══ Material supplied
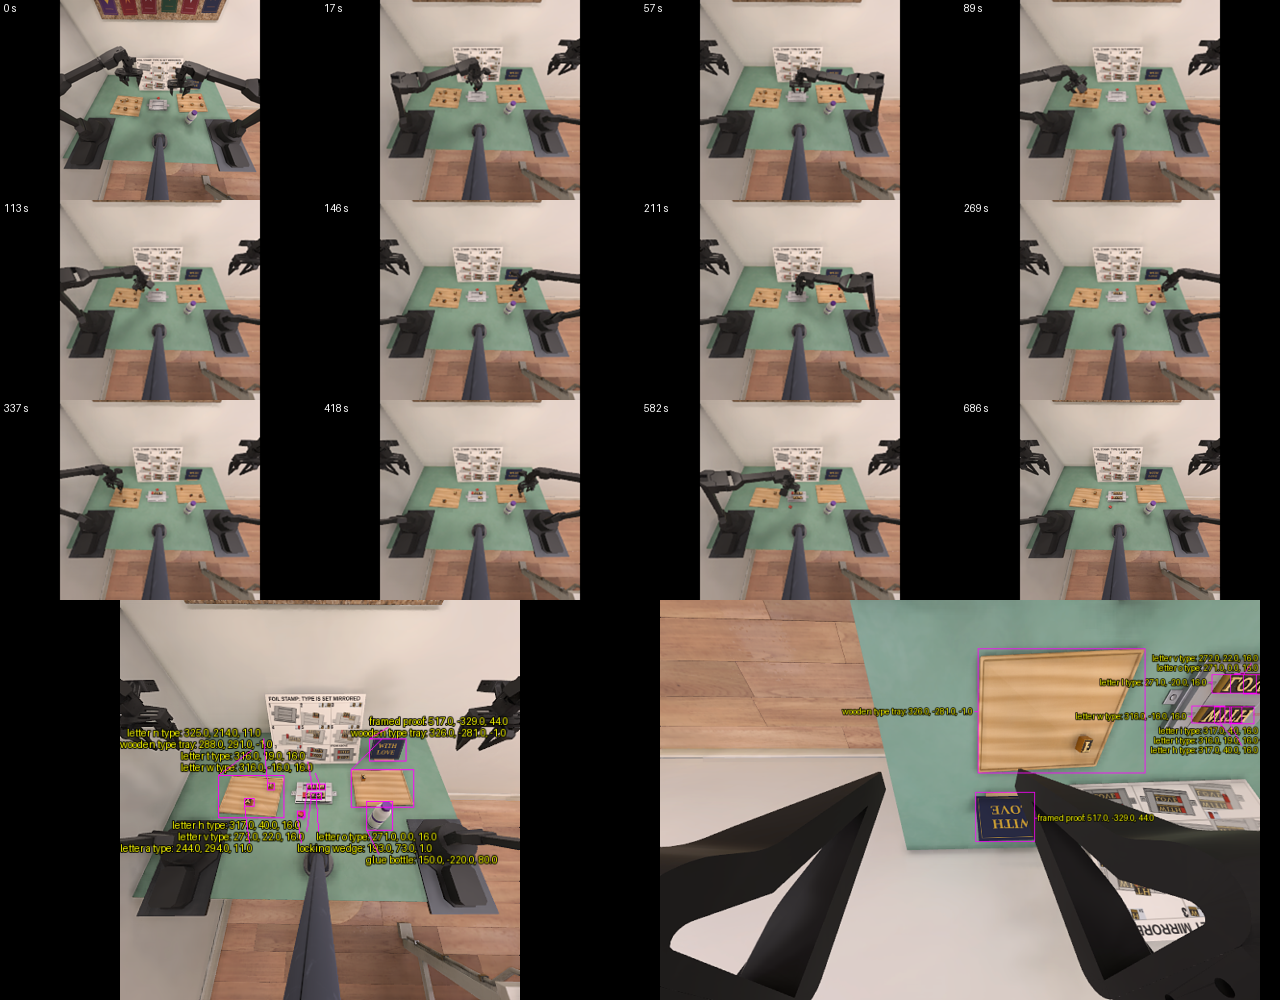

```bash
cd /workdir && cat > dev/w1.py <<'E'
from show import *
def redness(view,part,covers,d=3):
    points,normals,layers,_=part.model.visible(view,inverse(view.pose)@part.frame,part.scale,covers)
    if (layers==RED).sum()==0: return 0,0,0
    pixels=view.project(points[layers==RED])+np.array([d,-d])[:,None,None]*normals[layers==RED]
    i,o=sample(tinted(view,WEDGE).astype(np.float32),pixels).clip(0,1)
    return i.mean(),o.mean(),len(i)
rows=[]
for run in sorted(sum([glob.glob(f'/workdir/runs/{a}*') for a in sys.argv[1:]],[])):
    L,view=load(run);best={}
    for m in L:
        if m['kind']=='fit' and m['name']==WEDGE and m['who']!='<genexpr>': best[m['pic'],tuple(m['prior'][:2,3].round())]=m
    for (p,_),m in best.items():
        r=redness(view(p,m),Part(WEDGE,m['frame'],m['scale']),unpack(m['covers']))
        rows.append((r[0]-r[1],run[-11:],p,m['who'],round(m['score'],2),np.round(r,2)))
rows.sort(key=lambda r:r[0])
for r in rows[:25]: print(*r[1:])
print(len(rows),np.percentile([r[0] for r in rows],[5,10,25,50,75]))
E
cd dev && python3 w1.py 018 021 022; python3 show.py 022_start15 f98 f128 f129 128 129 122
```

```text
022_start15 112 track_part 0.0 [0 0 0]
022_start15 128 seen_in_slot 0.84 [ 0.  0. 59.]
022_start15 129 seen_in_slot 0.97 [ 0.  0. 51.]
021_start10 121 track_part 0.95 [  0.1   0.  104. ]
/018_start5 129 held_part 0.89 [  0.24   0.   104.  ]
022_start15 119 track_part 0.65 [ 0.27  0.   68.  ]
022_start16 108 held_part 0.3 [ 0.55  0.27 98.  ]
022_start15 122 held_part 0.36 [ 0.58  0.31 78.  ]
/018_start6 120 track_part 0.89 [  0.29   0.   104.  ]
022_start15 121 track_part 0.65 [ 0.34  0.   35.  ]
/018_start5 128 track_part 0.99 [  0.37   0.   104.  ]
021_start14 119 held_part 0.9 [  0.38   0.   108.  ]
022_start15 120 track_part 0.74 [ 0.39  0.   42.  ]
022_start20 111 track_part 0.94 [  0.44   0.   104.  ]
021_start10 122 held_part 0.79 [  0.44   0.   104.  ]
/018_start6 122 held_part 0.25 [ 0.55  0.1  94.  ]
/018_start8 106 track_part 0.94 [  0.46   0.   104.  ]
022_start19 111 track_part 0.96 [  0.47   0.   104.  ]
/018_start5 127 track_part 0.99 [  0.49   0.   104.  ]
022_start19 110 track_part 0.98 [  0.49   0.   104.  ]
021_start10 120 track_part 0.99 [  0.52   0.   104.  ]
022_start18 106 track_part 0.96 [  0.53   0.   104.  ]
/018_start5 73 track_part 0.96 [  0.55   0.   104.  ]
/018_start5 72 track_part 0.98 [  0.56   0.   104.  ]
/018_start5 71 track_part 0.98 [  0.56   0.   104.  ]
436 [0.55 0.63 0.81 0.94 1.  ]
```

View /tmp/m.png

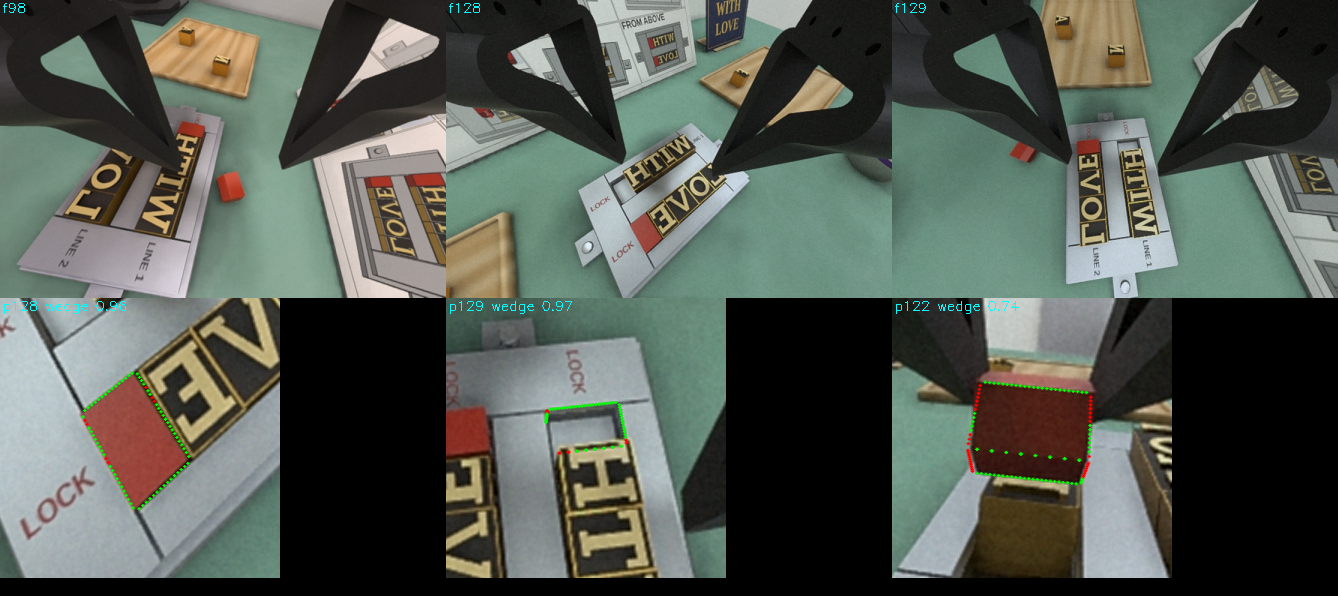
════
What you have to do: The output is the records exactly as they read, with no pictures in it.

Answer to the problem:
```bash
cd /workdir && cat > dev/w1.py <<'E'
from show import *
def redness(view,part,covers,d=3):
    points,normals,layers,_=part.model.visible(view,inverse(view.pose)@part.frame,part.scale,covers)
    if (layers==RED).sum()==0: return 0,0,0
    pixels=view.project(points[layers==RED])+np.array([d,-d])[:,None,None]*normals[layers==RED]
    i,o=sample(tinted(view,WEDGE).astype(np.float32),pixels).clip(0,1)
    return i.mean(),o.mean(),len(i)
rows=[]
for run in sorted(sum([glob.glob(f'/workdir/runs/{a}*') for a in sys.argv[1:]],[])):
    L,view=load(run);best={}
    for m in L:
        if m['kind']=='fit' and m['name']==WEDGE and m['who']!='<genexpr>': best[m['pic'],tuple(m['prior'][:2,3].round())]=m
    for (p,_),m in best.items():
        r=redness(view(p,m),Part(WEDGE,m['frame'],m['scale']),unpack(m['covers']))
        rows.append((r[0]-r[1],run[-11:],p,m['who'],round(m['score'],2),np.round(r,2)))
rows.sort(key=lambda r:r[0])
for r in rows[:25]: print(*r[1:])
print(len(rows),np.percentile([r[0] for r in rows],[5,10,25,50,75]))
E
cd dev && python3 w1.py 018 021 022; python3 show.py 022_start15 f98 f128 f129 128 129 122
```

```text
022_start15 112 track_part 0.0 [0 0 0]
022_start15 128 seen_in_slot 0.84 [ 0.  0. 59.]
022_start15 129 seen_in_slot 0.97 [ 0.  0. 51.]
021_start10 121 track_part 0.95 [  0.1   0.  104. ]
/018_start5 129 held_part 0.89 [  0.24   0.   104.  ]
022_start15 119 track_part 0.65 [ 0.27  0.   68.  ]
022_start16 108 held_part 0.3 [ 0.55  0.27 98.  ]
022_start15 122 held_part 0.36 [ 0.58  0.31 78.  ]
/018_start6 120 track_part 0.89 [  0.29   0.   104.  ]
022_start15 121 track_part 0.65 [ 0.34  0.   35.  ]
/018_start5 128 track_part 0.99 [  0.37   0.   104.  ]
021_start14 119 held_part 0.9 [  0.38   0.   108.  ]
022_start15 120 track_part 0.74 [ 0.39  0.   42.  ]
022_start20 111 track_part 0.94 [  0.44   0.   104.  ]
021_start10 122 held_part 0.79 [  0.44   0.   104.  ]
/018_start6 122 held_part 0.25 [ 0.55  0.1  94.  ]
/018_start8 106 track_part 0.94 [  0.46   0.   104.  ]
022_start19 111 track_part 0.96 [  0.47   0.   104.  ]
/018_start5 127 track_part 0.99 [  0.49   0.   104.  ]
022_start19 110 track_part 0.98 [  0.49   0.   104.  ]
021_start10 120 track_part 0.99 [  0.52   0.   104.  ]
022_start18 106 track_part 0.96 [  0.53   0.   104.  ]
/018_start5 73 track_part 0.96 [  0.55   0.   104.  ]
/018_start5 72 track_part 0.98 [  0.56   0.   104.  ]
/018_start5 71 track_part 0.98 [  0.56   0.   104.  ]
436 [0.55 0.63 0.81 0.94 1.  ]
```

View /tmp/m.png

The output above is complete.